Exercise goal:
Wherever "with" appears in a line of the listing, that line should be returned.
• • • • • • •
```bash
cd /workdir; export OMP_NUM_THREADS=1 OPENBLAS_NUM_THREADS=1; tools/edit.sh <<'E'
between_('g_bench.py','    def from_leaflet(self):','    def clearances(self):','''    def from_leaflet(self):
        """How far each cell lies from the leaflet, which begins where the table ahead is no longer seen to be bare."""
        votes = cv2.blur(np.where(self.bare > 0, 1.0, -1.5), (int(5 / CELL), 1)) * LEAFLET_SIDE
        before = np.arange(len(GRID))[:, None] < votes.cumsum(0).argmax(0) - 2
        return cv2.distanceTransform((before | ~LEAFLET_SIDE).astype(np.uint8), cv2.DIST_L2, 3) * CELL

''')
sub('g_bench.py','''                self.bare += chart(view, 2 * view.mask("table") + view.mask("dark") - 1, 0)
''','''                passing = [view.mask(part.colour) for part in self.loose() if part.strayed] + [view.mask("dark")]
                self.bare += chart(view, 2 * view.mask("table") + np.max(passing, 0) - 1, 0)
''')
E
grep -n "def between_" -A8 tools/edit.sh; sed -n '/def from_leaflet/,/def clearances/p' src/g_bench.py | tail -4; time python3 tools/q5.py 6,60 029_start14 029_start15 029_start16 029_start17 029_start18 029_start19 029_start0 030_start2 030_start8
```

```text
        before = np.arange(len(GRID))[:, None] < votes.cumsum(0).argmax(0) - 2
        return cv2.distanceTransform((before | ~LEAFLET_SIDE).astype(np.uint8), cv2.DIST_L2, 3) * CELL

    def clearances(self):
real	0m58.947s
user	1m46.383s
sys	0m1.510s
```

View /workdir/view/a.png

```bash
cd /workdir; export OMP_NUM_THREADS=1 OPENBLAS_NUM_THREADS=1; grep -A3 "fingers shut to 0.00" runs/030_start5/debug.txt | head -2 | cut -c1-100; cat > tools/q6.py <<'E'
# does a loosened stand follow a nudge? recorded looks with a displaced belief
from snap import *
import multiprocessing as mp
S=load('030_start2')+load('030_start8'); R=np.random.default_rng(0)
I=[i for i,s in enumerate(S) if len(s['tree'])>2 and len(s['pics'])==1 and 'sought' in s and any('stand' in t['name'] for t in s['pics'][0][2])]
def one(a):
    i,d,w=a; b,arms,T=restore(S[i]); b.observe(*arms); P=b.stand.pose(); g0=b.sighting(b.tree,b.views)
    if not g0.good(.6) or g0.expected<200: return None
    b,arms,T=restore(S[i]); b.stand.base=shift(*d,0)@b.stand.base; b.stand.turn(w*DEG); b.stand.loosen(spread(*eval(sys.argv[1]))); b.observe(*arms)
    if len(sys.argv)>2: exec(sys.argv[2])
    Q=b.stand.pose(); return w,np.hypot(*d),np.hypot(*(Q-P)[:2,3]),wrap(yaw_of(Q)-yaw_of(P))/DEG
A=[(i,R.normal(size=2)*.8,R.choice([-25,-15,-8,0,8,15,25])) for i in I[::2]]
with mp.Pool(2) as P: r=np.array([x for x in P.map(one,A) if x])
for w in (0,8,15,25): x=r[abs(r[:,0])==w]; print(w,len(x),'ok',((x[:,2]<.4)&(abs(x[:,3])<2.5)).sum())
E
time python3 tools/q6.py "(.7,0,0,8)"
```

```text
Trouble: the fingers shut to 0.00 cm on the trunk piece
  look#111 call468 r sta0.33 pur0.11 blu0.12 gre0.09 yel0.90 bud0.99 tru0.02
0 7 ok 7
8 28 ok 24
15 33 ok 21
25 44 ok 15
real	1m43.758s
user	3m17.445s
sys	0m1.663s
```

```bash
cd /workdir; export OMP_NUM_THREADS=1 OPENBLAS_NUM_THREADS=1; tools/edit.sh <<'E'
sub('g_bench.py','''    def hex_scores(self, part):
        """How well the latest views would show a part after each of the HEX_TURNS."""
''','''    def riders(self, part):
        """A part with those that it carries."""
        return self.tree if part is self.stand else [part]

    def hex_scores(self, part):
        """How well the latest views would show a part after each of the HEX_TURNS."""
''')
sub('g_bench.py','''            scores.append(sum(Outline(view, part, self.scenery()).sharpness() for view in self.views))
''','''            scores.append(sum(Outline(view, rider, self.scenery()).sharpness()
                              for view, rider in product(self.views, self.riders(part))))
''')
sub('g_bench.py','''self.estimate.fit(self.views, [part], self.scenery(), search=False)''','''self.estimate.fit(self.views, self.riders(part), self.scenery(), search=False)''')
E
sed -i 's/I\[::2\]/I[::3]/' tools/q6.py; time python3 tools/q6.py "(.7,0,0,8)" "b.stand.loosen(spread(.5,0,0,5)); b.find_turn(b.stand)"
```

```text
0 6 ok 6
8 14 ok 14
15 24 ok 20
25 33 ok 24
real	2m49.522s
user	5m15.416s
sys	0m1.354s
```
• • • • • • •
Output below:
# does a loosened stand follow a nudge? recorded looks with a displaced belief
with mp.Pool(2) as P: r=np.array([x for x in P.map(one,A) if x])
        """A part with those that it carries."""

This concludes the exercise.